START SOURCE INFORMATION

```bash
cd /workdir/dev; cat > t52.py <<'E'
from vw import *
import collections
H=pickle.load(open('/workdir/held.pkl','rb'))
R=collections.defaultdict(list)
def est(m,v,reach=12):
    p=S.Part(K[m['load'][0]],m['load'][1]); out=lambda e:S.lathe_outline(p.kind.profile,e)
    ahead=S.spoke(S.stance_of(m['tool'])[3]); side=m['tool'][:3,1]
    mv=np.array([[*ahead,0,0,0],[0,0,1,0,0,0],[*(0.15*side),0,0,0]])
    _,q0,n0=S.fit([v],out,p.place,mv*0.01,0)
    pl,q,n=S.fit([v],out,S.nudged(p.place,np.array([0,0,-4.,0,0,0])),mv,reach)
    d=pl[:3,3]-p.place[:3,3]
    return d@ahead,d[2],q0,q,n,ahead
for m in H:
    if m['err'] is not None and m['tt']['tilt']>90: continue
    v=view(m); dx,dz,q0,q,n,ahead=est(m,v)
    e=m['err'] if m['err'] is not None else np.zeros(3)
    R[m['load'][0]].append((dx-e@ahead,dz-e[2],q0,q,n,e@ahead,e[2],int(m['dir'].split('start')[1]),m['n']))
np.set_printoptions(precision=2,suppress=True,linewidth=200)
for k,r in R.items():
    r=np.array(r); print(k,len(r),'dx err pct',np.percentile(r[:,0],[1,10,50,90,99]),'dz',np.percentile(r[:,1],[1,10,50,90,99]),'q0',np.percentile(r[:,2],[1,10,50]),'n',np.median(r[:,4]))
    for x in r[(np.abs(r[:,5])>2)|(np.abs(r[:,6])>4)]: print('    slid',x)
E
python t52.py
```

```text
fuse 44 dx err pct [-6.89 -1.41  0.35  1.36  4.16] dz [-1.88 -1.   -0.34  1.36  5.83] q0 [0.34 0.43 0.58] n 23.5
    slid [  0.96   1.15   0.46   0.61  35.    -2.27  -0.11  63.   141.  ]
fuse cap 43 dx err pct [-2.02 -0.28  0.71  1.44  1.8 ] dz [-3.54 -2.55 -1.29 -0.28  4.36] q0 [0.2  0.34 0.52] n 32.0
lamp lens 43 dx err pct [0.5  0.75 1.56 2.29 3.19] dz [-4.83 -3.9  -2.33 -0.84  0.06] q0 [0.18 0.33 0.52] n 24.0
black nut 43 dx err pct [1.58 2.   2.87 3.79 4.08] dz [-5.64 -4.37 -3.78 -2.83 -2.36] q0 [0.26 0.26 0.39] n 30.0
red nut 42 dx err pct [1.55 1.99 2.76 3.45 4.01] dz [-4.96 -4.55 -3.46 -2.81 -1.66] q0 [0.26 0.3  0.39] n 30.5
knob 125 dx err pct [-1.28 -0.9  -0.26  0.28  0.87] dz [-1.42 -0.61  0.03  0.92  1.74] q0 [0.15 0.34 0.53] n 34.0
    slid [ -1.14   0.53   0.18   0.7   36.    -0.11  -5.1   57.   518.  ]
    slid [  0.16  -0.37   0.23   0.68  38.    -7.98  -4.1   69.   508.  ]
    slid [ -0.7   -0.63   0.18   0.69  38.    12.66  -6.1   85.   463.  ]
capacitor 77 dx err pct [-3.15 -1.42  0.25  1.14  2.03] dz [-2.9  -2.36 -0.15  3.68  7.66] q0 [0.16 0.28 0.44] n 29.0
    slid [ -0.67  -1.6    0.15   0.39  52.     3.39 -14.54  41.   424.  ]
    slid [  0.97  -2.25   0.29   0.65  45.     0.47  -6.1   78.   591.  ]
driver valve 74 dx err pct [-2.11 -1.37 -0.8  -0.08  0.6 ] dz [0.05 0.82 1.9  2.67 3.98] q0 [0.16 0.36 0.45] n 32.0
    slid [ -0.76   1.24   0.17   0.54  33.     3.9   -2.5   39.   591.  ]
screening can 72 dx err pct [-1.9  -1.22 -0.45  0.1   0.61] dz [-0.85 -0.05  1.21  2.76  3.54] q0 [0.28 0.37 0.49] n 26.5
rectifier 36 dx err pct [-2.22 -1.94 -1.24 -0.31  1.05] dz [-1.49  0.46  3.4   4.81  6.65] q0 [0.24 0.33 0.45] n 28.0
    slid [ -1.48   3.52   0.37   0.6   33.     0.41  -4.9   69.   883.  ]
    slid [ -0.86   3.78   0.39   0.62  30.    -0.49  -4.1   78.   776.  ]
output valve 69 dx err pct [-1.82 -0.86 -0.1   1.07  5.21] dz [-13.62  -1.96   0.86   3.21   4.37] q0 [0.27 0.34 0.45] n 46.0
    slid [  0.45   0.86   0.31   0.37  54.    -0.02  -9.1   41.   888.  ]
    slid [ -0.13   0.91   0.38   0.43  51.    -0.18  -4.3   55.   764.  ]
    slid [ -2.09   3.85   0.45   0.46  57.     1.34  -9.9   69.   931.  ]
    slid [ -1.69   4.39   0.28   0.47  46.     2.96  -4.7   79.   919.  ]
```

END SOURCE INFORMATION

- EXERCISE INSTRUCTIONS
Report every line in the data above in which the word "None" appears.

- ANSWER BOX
    if m['err'] is not None and m['tt']['tilt']>90: continue
    e=m['err'] if m['err'] is not None else np.zeros(3)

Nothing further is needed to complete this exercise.